A crude rule of thumb (in other words, the rule I teach to the undergrads) is that with strong innate immune stimulation you get TH1 responses, without innate stimulation you get TH2. The concept is that parasitic worms tend to be pretty good at hiding, which means they don’t induce strong innate immune stimulation; so immune responses with only weak innate stimulation (throughout evolutionary history, anyway) are more likely to be from parasitic worms, and TH2 responses are more appropriate. Of course that’s only an approximation, but you can see how it fits with the RSV story here.

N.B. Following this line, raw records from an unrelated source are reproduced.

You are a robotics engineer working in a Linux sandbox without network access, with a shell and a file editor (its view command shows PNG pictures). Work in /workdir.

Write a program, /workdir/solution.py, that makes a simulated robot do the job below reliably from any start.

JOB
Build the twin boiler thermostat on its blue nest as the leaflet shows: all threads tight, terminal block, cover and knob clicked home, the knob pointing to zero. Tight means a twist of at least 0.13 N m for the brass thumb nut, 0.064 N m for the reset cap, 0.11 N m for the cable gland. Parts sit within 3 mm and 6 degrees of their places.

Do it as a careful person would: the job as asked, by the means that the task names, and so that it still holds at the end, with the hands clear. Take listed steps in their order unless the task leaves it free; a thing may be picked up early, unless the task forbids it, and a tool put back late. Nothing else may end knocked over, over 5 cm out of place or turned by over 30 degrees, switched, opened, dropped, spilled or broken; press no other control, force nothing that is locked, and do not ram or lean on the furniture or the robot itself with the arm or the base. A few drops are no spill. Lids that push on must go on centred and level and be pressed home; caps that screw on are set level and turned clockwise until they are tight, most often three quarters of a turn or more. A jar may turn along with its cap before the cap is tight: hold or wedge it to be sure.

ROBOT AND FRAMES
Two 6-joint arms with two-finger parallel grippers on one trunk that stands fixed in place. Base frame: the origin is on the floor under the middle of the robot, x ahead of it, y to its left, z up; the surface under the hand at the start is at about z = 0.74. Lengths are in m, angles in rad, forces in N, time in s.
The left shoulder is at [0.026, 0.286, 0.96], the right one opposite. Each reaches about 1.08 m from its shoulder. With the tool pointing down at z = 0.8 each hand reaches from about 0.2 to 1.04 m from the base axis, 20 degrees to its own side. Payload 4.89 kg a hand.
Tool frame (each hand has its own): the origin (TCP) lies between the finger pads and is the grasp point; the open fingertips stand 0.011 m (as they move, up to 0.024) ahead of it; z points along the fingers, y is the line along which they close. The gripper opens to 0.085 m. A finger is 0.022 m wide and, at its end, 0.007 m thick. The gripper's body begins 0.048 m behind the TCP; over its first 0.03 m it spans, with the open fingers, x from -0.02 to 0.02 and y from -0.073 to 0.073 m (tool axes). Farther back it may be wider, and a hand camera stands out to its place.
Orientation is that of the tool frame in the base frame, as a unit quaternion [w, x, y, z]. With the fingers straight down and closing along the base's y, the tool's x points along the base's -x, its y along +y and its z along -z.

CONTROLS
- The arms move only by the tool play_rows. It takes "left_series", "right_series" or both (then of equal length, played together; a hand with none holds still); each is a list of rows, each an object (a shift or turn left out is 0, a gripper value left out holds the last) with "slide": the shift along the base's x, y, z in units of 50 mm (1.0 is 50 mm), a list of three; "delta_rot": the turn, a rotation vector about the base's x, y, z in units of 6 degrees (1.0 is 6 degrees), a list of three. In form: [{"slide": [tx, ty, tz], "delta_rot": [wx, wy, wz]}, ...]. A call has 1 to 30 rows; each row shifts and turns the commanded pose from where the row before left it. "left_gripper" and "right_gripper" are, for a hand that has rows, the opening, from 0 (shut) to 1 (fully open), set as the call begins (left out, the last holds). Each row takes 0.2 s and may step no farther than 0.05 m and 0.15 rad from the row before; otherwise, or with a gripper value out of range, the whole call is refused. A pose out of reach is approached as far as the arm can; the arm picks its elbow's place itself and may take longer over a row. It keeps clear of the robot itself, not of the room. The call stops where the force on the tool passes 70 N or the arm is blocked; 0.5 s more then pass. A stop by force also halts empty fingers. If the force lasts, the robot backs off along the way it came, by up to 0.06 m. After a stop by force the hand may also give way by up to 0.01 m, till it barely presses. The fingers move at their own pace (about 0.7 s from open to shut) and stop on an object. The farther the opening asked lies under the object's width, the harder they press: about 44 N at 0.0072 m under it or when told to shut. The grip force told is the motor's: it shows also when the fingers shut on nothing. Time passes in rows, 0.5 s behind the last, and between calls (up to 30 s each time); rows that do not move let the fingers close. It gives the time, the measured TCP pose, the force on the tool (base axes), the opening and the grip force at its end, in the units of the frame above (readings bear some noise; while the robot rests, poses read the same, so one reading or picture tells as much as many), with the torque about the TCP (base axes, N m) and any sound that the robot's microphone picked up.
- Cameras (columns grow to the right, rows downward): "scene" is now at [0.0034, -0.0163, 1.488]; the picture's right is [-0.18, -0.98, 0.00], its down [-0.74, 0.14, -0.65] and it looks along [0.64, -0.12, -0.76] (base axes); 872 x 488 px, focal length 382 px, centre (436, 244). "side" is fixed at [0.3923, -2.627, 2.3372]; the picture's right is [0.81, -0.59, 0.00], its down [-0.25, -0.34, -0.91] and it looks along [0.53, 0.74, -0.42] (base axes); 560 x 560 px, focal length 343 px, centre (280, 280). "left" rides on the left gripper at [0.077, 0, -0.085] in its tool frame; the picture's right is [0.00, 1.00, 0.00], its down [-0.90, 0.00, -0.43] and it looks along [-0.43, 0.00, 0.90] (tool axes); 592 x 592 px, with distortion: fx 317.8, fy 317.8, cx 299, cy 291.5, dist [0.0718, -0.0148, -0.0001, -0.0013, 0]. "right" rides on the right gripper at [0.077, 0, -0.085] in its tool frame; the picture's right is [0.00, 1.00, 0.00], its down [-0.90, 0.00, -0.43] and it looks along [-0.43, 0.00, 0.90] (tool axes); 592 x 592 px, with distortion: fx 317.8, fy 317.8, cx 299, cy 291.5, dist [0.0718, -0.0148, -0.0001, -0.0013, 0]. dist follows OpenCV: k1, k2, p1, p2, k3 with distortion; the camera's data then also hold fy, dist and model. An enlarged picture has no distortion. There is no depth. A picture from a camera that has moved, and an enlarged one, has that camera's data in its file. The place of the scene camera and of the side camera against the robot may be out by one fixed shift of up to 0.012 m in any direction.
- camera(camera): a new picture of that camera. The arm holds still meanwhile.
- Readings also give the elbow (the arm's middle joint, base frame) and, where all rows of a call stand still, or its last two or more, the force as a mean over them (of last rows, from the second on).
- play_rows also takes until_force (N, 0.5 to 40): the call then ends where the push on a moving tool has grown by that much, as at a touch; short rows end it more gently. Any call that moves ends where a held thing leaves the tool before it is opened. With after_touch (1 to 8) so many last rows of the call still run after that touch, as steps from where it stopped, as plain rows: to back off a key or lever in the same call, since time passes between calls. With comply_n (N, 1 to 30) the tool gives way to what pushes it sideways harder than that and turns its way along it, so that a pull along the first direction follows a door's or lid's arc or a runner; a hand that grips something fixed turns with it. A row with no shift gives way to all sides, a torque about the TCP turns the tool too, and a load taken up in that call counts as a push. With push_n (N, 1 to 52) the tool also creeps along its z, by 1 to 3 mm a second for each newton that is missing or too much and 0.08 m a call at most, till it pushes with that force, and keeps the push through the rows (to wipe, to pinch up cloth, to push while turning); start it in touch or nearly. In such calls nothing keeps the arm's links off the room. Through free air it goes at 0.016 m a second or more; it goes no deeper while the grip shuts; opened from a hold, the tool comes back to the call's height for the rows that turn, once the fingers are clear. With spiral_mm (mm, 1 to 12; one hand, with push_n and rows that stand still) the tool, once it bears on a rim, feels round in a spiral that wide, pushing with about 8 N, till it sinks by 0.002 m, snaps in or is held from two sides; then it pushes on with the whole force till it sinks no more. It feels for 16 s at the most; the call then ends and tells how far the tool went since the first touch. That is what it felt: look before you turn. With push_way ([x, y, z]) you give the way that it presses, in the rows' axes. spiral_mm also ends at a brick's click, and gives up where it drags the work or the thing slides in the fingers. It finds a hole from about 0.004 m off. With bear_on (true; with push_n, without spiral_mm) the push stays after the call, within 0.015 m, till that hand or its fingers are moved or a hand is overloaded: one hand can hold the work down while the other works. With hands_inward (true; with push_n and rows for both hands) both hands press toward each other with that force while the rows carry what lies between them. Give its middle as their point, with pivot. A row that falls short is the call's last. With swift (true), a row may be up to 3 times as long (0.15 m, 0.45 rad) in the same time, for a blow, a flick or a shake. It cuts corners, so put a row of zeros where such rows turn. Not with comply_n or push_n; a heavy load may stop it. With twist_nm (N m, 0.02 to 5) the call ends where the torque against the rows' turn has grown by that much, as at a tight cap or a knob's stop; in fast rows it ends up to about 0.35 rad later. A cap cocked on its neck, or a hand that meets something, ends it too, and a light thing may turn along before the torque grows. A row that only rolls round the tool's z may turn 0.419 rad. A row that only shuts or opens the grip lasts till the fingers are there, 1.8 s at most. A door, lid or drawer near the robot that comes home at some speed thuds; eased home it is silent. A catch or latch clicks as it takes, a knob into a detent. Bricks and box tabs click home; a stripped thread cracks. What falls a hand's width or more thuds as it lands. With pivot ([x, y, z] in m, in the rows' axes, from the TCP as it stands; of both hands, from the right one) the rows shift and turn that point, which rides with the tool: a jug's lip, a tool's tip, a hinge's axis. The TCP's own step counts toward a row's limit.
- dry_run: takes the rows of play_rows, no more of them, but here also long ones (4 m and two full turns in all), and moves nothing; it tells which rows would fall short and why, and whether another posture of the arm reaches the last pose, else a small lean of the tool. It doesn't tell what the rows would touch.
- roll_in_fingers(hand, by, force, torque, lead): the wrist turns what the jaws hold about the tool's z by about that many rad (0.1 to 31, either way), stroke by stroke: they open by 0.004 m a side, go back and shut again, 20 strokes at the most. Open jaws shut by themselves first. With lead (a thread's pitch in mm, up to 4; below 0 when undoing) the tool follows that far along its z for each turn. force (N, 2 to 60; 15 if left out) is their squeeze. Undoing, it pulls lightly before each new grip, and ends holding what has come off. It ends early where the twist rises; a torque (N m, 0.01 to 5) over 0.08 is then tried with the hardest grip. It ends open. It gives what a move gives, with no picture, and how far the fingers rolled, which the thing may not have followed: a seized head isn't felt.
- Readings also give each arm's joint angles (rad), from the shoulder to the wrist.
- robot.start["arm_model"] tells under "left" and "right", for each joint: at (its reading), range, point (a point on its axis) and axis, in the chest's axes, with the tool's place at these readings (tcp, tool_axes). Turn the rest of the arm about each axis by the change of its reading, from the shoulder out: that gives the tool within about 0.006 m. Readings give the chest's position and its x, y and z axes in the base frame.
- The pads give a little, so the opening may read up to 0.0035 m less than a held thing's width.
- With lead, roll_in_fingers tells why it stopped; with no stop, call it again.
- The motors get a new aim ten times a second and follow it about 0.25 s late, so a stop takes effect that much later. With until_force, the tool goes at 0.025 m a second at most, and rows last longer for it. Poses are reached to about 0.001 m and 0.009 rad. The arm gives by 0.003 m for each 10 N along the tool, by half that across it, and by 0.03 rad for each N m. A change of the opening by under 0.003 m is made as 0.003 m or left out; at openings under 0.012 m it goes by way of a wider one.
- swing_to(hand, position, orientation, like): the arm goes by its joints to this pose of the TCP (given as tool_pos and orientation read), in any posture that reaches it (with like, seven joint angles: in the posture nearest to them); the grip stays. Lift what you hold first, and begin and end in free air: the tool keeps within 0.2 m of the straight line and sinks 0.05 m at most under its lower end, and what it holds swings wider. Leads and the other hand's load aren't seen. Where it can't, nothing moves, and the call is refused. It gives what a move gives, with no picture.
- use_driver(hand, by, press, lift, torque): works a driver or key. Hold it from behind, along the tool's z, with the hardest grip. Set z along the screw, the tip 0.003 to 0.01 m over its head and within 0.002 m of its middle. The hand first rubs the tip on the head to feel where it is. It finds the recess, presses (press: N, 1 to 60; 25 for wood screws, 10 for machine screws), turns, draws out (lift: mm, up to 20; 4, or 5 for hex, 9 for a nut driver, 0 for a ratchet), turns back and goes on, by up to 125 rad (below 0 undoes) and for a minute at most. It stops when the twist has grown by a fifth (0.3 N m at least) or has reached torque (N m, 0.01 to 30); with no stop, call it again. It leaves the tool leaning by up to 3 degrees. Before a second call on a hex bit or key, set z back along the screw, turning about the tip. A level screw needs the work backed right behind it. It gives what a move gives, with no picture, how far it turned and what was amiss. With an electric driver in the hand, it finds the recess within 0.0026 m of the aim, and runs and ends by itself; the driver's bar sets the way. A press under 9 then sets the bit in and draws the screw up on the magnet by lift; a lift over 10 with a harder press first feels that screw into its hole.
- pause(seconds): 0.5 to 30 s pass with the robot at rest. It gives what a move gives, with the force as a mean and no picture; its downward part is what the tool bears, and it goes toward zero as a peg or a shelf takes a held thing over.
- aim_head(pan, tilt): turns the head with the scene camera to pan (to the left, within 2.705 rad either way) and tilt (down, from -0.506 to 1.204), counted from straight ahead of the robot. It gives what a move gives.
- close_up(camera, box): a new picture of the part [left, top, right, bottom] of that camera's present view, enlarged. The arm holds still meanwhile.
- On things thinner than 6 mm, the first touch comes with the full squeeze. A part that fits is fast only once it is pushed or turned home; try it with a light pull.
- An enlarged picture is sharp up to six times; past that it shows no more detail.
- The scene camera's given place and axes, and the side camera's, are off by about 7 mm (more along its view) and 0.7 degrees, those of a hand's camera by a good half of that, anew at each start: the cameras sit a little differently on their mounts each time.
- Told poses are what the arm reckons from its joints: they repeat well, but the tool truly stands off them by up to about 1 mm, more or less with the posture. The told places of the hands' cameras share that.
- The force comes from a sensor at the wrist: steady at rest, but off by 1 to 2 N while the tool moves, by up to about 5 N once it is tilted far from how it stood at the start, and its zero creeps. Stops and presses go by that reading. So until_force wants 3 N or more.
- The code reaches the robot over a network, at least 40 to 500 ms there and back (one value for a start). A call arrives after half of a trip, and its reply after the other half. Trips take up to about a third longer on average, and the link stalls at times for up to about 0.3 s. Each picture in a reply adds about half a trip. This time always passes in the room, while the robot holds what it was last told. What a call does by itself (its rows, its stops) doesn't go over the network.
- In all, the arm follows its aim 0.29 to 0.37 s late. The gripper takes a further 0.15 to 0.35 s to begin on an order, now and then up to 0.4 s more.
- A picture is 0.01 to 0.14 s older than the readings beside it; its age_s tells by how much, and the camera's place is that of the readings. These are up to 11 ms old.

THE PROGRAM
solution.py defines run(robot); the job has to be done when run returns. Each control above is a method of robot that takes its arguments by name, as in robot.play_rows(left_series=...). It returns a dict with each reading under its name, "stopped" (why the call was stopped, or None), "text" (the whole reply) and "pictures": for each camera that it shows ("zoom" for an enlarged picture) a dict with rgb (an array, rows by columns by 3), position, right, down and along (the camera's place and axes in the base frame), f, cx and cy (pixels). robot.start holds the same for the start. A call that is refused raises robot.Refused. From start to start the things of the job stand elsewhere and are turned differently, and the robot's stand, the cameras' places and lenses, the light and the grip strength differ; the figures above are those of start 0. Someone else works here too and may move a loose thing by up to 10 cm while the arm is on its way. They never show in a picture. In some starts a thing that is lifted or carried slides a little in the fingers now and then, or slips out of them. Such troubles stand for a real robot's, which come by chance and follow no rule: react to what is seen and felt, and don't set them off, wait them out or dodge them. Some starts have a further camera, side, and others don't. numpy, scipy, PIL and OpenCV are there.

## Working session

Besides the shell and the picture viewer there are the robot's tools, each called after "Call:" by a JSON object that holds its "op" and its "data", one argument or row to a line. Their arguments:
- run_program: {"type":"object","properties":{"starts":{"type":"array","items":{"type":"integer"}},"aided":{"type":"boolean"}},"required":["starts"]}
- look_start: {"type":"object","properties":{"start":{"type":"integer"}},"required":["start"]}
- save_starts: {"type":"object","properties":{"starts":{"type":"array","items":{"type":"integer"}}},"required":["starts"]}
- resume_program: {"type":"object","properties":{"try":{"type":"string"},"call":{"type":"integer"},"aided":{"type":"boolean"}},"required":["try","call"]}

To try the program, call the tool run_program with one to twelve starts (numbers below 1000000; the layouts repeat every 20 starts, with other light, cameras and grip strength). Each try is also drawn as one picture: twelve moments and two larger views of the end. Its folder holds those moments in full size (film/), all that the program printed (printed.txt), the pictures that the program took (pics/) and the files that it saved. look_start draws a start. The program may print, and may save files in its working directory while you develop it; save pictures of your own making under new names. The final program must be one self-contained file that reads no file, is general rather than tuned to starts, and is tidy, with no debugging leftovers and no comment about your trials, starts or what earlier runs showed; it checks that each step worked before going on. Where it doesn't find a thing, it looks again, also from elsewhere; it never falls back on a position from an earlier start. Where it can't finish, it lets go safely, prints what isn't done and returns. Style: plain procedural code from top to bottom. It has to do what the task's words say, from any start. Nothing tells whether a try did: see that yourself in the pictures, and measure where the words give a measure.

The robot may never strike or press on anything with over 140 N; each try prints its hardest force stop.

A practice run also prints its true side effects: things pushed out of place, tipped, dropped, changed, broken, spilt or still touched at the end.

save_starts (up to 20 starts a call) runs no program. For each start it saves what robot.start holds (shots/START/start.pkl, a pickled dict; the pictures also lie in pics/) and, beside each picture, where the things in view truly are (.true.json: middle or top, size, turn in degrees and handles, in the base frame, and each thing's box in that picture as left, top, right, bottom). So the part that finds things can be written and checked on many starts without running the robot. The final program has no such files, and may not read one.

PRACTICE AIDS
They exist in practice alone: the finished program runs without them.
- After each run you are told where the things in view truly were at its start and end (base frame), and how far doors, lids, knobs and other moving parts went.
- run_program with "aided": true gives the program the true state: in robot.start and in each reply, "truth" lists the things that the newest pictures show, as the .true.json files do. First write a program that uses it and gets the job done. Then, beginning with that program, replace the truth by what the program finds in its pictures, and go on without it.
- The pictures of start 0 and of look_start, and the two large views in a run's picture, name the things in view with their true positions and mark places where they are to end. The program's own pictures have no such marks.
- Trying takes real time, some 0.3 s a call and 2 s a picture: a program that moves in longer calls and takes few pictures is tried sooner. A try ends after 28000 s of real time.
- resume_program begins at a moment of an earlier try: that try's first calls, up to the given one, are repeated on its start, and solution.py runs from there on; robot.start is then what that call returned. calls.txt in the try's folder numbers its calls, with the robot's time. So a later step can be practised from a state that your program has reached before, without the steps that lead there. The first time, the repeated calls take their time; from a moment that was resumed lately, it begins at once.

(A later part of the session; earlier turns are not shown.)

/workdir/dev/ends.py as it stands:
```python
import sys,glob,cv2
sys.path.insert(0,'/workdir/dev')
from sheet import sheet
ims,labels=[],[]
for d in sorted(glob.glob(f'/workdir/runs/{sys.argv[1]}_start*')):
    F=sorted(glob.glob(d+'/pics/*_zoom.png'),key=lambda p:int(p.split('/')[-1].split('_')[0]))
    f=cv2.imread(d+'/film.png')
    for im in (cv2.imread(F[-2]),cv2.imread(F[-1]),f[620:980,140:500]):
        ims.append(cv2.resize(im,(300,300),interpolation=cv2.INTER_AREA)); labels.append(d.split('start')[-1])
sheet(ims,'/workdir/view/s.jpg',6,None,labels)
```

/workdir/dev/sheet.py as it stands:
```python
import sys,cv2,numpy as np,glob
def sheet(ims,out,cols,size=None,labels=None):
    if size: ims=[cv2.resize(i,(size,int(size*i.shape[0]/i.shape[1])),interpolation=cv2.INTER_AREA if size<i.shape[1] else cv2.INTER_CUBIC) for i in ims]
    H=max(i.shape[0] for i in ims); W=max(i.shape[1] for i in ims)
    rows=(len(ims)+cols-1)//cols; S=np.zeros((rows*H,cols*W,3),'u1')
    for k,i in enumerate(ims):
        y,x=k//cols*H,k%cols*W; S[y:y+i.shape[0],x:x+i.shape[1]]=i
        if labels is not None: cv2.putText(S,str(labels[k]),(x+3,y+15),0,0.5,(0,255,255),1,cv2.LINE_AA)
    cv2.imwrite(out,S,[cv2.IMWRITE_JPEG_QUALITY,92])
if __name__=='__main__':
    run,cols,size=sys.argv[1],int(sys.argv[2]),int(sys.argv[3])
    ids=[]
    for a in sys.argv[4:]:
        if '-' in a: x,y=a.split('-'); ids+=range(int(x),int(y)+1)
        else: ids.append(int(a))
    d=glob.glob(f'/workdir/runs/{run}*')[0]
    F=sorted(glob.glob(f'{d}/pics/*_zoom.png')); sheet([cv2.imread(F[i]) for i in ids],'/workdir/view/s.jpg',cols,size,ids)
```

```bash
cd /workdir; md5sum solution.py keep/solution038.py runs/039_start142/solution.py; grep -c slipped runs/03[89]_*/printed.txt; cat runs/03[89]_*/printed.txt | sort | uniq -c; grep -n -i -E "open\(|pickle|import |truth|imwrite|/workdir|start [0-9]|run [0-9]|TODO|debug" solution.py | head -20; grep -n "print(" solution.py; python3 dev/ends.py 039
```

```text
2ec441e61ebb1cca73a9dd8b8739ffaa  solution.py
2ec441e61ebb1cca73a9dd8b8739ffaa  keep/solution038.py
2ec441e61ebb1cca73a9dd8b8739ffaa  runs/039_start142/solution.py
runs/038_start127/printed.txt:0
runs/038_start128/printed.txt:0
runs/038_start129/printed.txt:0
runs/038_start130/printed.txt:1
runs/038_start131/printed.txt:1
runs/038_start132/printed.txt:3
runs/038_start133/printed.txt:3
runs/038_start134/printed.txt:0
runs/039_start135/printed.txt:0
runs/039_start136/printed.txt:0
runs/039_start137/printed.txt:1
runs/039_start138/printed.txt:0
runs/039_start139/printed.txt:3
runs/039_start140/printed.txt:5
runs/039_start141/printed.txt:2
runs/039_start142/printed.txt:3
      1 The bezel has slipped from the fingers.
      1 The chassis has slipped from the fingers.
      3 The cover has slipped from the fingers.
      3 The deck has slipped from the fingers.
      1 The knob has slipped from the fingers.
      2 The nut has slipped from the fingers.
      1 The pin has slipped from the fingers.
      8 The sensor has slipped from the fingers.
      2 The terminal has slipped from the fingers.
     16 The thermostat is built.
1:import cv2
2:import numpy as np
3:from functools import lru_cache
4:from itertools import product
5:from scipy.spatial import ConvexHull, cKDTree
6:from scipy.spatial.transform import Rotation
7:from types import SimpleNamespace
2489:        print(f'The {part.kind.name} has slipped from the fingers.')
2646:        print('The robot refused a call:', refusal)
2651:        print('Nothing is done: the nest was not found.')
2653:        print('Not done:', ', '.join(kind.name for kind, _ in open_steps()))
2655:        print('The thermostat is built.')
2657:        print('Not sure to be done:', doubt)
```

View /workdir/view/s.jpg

Th2 responses can be elicited to OVA in the presence of alum adjuvant, which is a strong immune stimulator. At least the initial sensitization response is CD8+ T cell and IFN-y dependent (so I guess a Th1 response, if the paradigm of Th1/Th2 is trustworthy), but after the challenge (with OVA+alum), the immune response after a sensitization (with OVA protein alone) is Th2.
Maybe this is similar to the vaccination case, where the initial response with RSV was enough to elicit an immune response but subsequent (“suboptimal”) exposures to the virus antigens resulted in a Th2 response.

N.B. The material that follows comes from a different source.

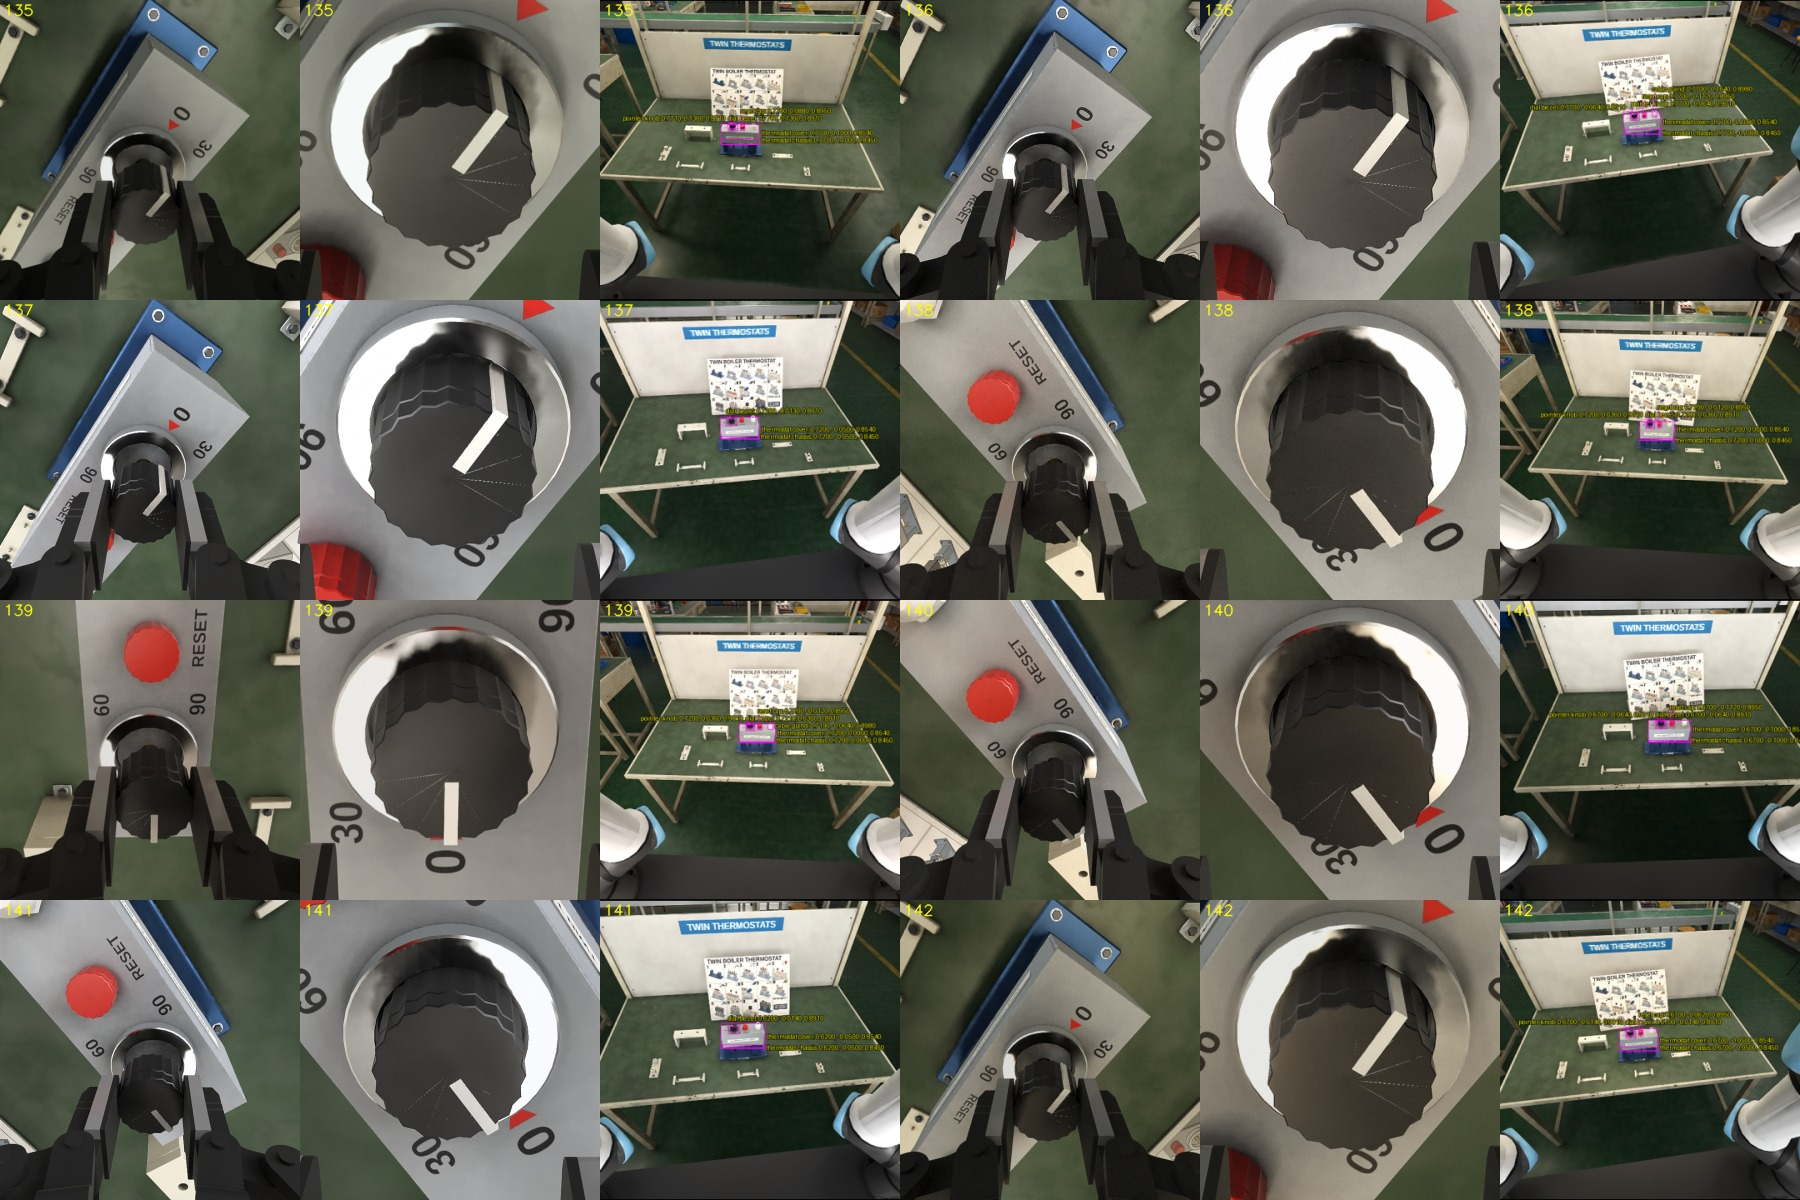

But then I wonder how the localization of vaccination and the location of subsequent exposure to the virus play a role.
Th2 responses can be elicited to OVA in the presence of alum adjuvant, which is a strong immune stimulator.
I’d call alum a moderate immune stimulator, not a particularly strong one. also (and maybe relevant to the RSV paper comment on TLR stimulation) alum doesn’t work through TLRs per se (see here, for example).